Can we do less? A review of imaging practices for evaluating cervical spine injuries in pediatric blunt trauma patients.

作者信息

Thobani Humza, Dalton Cody, Ehresmann Kathleen R, Larson Shawn, Khan Faraz A, Islam Saleem

机构信息

Division of Pediatric Surgery, Department of Surgery, Stanford University, Palo Alto, CA, USA.

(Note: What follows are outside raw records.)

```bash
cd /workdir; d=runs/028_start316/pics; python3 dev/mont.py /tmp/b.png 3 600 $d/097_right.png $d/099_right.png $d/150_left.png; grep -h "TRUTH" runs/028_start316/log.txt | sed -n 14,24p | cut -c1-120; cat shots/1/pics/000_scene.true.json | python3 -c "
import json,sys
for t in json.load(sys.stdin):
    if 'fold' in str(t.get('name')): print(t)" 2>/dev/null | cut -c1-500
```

Section of Pediatric Surgery, Department of Surgery, Aga Khan University, Karachi, Pakistan.

出版信息

Pediatr Surg Int. 2025 May 28;41(1):147. doi: 10.1007/s00383-025-06053-3.

Abstract

PURPOSE

This study aimed to investigate whether a validated clinical decision tool or other clinical features at presentation could predict cervical spine injury in a cohort of children who were selected for cervical spine imaging following blunt trauma.

METHODS

We conducted a retrospective review of all patients < 18 years presenting to our institution with blunt trauma who underwent cervical spine imaging over a 3-year period. Relevant data on patients' clinical presentation, imaging, management and outcomes were compiled. The NEXUS screening tool was retroactively applied to all patients. Univariable and multivariable logistic regression was conducted to identify independent predictors of CSI.

RESULTS

1,321 patients presented with blunt trauma, out of which 484 underwent cervical spine imaging and were included in our study. Computerized tomography (CT) scans were conducted in most patients (n = 447, 92.4%). NEXUS risk stratification failed to identify 9 CSIs and had an overall sensitivity of 80.4%. Out of all the possible risk factors we investigated, only chest/torso trauma was found to be significantly associated with CSI on multivariate regression.

CONCLUSION

We were unable to identify a screening tool or predictive model which could be used to further reduce imaging practices at our institution without missing clinically significant CSIs.

摘要

目的

本研究旨在调查一种经过验证的临床决策工具或其他就诊时的临床特征能否预测一组因钝性创伤而接受颈椎成像检查的儿童的颈椎损伤情况。

方法

我们对在3年期间到我院就诊并因钝性创伤接受颈椎成像检查的所有18岁以下患者进行了回顾性研究。收集了患者临床表现、成像、治疗及结果的相关数据。对所有患者追溯应用NEXUS筛查工具。进行单变量和多变量逻辑回归分析以确定颈椎损伤(CSI)的独立预测因素。

结果

1321例患者因钝性创伤就诊,其中484例接受了颈椎成像检查并纳入本研究。大多数患者(n = 447,92.4%)进行了计算机断层扫描(CT)。NEXUS风险分层未能识别出9例颈椎损伤,总体敏感性为80.4%。在我们调查的所有可能风险因素中,多变量回归分析显示只有胸部/躯干创伤与颈椎损伤显著相关。

结论

我们未能识别出一种筛查工具或预测模型,可用于在不遗漏具有临床意义的颈椎损伤的情况下进一步减少我院的成像检查。